Emsal Mahkeme Kararı Bursa 1. Asliye Ticaret Mahkemesi 2016/366 E. 2021/613 K. 08.06.2021 T.

Görüntülediğiniz mahkeme kararı kesinleşmiş bir karardır.

TÜRK MİLLETİ ADINA
T.C.
BURSA
1.ASLİYE TİCARET MAHKEMESİ
GEREKÇELİ KARAR

ESAS NO : 2016/366 Esas
KARAR NO : 2021/613

HAKİM : ..
KATİP : … …

DAVACI : … –

VEKİLİ : Av. ….
DAVALI : … –

VEKİLİ : Av. …..
DAVA : Alacak (Ticari Satımdan Kaynaklanan)
DAVA TARİHİ : 18/03/2015
KARAR TARİHİ : 08/06/2021
GEREKÇELİ KARARIN
YAZILDIĞI TARİH : 21/06/2021
Mahkememizde görülen davanın açık yargılamasında,
GEREĞİ DÜŞÜNÜLDÜ:
Davacı vekili dava dilekçesinde özetle: davacı şirket ve davalı şirket arasında iş sahibi prens Saud El- Kahabere ait Çengelköy – Üsküdar adresinde bulunan Sultan Makamı projesine ilişkin 3 adet villanın tadilat işi için işbirliği yapılması hususunda sözleşme imzalandığı sözleşmeye göre inşaatın 2014 Aralık veya 2015 Ocak ayı ortalarında tmamalanması planlanarak bu konuda anlaşmaya varıldığı fakat işverenden kaynaklanan sebeplerle işin tamamlanmasının 2015 yılı Mart ayına kadar uzadığı ayrıca bu tarihte sözleşmenin usulüne uygun yerine getirilmediği eksik ifa olduğu ve bu eksikliklerin davacı tarafça tamamlandığını davalı şirketin 2014 Kasım ayında işverenden avans ve hakedişler olarak toplam 4.583.321,06 USD tahsil edildiğini davacı tarafından yapılan genel giderlerin mahsubuna ilişkin ödemelerin davalı tarafça yapılmadığının bu nedenle fazlaya dair hakları saklı kalmak kaydıyla 100.000,00 TL nin davalıdan tahsili ile davacıya verilmesini talep ve dava etmiştir.
Davalı vekili cevap dilekçesinde özetle; yetki itirazında bulunduğunu, taraflar arasında sözleşme konusunda uyuşmazlık olmadığını davacı tarafın sözleşmeye aykırı davranarak işi yarım bıraktığını ve davalı şirketi büyük bir maddi sıkıntıya düşürdüğüne ilişkin davalı tarafla yaptığı yazışmaların davalı şirketi sözleşmenin feshi aşamasına getirdiğini ve davalı şirketin ticari itibarının kaybolmasına neden olduğunu , davacı şirketin masraf alacağı bulunmadığını davalı şirketin hali hazırda davacı şirketten 365.713,00 TL avans alacağının olduğunu bu nedenle davanın reddine karar verilmesi gerektiğini beyan etmiştir.
Delillerin Değerlendirilmesi Ve Gerekçe;
Taraflar arasındaki uyuşmazlık sözleşme gereklerini yerine getirmemek eksik ifadan kaynaklanmaktadır.
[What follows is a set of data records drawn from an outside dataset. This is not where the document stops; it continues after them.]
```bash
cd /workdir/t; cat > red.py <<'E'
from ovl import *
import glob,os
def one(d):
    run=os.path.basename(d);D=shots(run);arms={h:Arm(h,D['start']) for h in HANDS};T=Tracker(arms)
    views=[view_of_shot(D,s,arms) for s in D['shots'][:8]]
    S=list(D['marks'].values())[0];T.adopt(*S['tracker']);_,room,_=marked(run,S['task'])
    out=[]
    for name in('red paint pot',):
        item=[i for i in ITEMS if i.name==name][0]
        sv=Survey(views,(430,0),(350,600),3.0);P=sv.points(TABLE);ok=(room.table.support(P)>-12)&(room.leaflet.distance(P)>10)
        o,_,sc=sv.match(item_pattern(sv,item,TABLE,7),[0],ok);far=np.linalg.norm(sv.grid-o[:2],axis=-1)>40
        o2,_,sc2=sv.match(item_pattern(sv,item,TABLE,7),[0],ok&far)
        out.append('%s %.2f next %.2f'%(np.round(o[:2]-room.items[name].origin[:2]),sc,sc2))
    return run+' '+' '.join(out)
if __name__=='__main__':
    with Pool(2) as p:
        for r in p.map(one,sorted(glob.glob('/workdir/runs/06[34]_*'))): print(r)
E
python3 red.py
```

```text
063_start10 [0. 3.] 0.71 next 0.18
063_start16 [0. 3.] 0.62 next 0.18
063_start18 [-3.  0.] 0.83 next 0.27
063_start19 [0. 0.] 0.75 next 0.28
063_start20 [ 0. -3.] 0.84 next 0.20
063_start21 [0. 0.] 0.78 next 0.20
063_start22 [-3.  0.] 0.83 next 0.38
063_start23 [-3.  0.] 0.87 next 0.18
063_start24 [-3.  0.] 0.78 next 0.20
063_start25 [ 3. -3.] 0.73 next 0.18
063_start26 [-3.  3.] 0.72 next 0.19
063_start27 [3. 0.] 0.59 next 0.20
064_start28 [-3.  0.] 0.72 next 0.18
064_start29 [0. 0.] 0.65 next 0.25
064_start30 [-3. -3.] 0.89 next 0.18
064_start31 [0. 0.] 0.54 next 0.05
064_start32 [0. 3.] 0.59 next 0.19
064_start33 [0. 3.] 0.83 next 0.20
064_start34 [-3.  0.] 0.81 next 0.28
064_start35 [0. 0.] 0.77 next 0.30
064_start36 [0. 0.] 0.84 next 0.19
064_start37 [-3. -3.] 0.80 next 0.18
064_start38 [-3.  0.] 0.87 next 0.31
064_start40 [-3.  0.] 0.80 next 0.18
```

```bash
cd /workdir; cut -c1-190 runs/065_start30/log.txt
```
Taraflar arasındaki sözleşme eser sözleşmesidir.
Davacı şirket ve davalı şirket arasında iş sahibi prens Saud El- Kahabere ait Çengelköy – Üsküdar adresinde bulunan Sultan Makamı projesine ilişkin 3 adet villanın tadilat işi için işbirliği yapılması hususunda sözleşme imzalandığı sözleşmeye göre inşaatın 2014 Aralık veya 2015 Ocak ayı ortalarında tamamlanması planlanarak bu konuda anlaşmaya varıldığı fakat işverenden kaynaklanan sebeplerle işin tamamlanmasının 2015 yılı Mart ayına kadar uzadığının , ayrıca bu tarihte sözleşmenin usulüne uygun yerine getirilmediği eksik ifa olduğu ve bu eksikliklerin davacı tarafça tamamlandığını davalı şirketin 2014 Kasım ayında işverenden avans artı hakedişler olarak toplam 4.583.321,06 USD tahsil edildiği kendileri tarafından yapılan genel giderlerin mahsubuna ilişkin ödemelerin davalı tarafça yapılmadığının iddia edildiği davalı tarafın süresinde sunduğu cevap dilekçesinde yetki itirazında bulunduğu, taraflar arasında sözleşme konusunda uyuşmazlık olmadığı davacı tarafın sözleşmeye aykırı davranarak işi yarım bıraktığı ve davalı şirketi büyük bir maddi sıkıntıya düşürdüğüne ilişkin davalı tarafla yaptığı yazışmaların davalı şirketi sözleşmenin feshi aşamasına getirdiği ve davalı şirketin ticari itibarının kaybolmasına neden olduğu, davacı şirketin masraf alacağı bulunmadığı davalı şirketin hali hazırda davacı şirketten 365.713,00 TL avans alacağının iddia edildiği görülmüştür.
İstanbul 8. Sulh Hukuk Mahkemesi’nin 2015/…. D.iş sayılı dosyası ile tespit yapılmış düzenlenen 23.02.2015 tarihli raporda; delil tespitine konu olan villalarda yapılan teknik, ölçüm ve irdeleme neticesinde mevcut inşai durum yukarıda olduğu gibi tespit edildiği, şantiye içerisinde yoğun bir inşai çalışmanın süregeldiği anlaşıldığı, sözleşmenin feshinden bu yana geçen süre içerisinde şantiye içinde yaklaşık 40 kişinin günde 16 saat çalıştığı, aradan geçen süre içerisinde üretilen işlerde karşı taraf olan … Yapı ve Proje Yönetimi A.Ş. herhangi bir katkısının olmadığı belirtildiği tespit edilmiştir.
Mahkememizce dava dosyasının bütün olarak İstanbul Anadolu Nöb. Asliye Ticaret Mahkemesine gönderilmesi ile dava dosyası, ibraz edilen deliller ve üzerinde ve mahallinde keşif ve bilirkişi incelemesi yapılarak ve de taraflara ait ticari defter ve dayanağı kayıtlar üzerinde de ayrıca inceleme yapılarak davalı tarafından yapımı taahhüt edilen sözleşme ile yükümlenilen adresi dosyada yazılı yerde bulunan 3 adet villanın ince inşaat işleri ve saha düzenleme işlerinin davacı … şirketi ile birlikte yapılması konulu sözleşme kapsamında davacı yanın sözleşme ve hak edişler kapsamında talep edebileceği masraflar ve hak ediş tutarının neden ibaret olabileceği konularında rapor tanzim edilmesinin istenilmesine karar verilmiştir.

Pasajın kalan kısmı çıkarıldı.